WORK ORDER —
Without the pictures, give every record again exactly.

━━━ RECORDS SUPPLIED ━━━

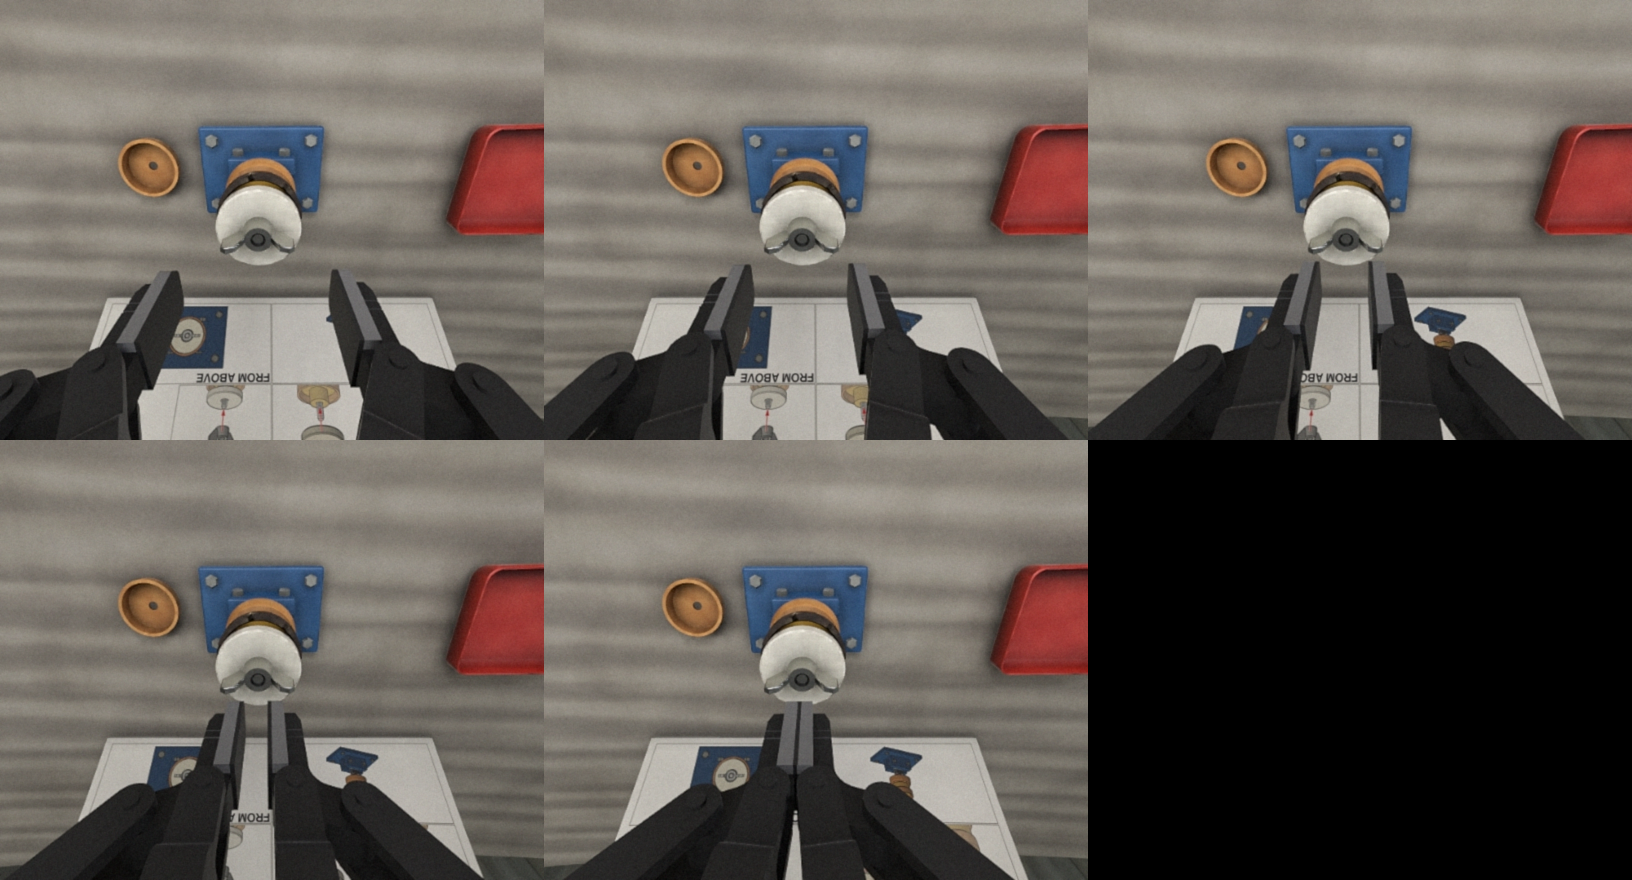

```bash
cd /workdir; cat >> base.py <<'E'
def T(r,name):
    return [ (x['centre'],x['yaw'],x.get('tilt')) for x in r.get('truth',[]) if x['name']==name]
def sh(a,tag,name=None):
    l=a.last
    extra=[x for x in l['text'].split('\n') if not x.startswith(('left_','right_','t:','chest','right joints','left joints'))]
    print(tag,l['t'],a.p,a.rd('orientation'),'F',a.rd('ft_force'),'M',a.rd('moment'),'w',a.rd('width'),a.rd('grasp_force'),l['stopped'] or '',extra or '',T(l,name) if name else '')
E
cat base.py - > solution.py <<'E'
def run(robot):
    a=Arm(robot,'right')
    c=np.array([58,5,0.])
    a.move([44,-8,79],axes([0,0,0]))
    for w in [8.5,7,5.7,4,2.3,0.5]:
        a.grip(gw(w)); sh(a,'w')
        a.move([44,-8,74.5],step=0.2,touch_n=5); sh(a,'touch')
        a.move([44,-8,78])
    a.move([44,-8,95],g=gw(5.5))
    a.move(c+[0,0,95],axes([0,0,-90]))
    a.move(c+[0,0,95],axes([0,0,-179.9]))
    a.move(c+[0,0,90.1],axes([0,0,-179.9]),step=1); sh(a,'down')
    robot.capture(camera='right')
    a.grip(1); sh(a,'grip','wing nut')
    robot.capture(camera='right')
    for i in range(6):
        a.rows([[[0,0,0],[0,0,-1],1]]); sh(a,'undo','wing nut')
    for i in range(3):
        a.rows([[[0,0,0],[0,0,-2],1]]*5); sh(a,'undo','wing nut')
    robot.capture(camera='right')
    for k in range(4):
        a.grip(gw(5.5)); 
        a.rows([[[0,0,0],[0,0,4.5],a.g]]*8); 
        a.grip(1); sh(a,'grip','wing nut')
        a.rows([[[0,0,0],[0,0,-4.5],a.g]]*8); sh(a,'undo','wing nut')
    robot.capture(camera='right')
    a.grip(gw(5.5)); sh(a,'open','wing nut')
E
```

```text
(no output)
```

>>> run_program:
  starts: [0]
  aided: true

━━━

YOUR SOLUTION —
```bash
cd /workdir; cat >> base.py <<'E'
def T(r,name):
    return [ (x['centre'],x['yaw'],x.get('tilt')) for x in r.get('truth',[]) if x['name']==name]
def sh(a,tag,name=None):
    l=a.last
    extra=[x for x in l['text'].split('\n') if not x.startswith(('left_','right_','t:','chest','right joints','left joints'))]
    print(tag,l['t'],a.p,a.rd('orientation'),'F',a.rd('ft_force'),'M',a.rd('moment'),'w',a.rd('width'),a.rd('grasp_force'),l['stopped'] or '',extra or '',T(l,name) if name else '')
E
cat base.py - > solution.py <<'E'
def run(robot):
    a=Arm(robot,'right')
    c=np.array([58,5,0.])
    a.move([44,-8,79],axes([0,0,0]))
    for w in [8.5,7,5.7,4,2.3,0.5]:
        a.grip(gw(w)); sh(a,'w')
        a.move([44,-8,74.5],step=0.2,touch_n=5); sh(a,'touch')
        a.move([44,-8,78])
    a.move([44,-8,95],g=gw(5.5))
    a.move(c+[0,0,95],axes([0,0,-90]))
    a.move(c+[0,0,95],axes([0,0,-179.9]))
    a.move(c+[0,0,90.1],axes([0,0,-179.9]),step=1); sh(a,'down')
    robot.capture(camera='right')
    a.grip(1); sh(a,'grip','wing nut')
    robot.capture(camera='right')
    for i in range(6):
        a.rows([[[0,0,0],[0,0,-1],1]]); sh(a,'undo','wing nut')
    for i in range(3):
        a.rows([[[0,0,0],[0,0,-2],1]]*5); sh(a,'undo','wing nut')
    robot.capture(camera='right')
    for k in range(4):
        a.grip(gw(5.5)); 
        a.rows([[[0,0,0],[0,0,4.5],a.g]]*8); 
        a.grip(1); sh(a,'grip','wing nut')
        a.rows([[[0,0,0],[0,0,-4.5],a.g]]*8); sh(a,'undo','wing nut')
    robot.capture(camera='right')
    a.grip(gw(5.5)); sh(a,'open','wing nut')
E
```

```text
(no output)
```

>>> run_program:
  starts: [0]
  aided: true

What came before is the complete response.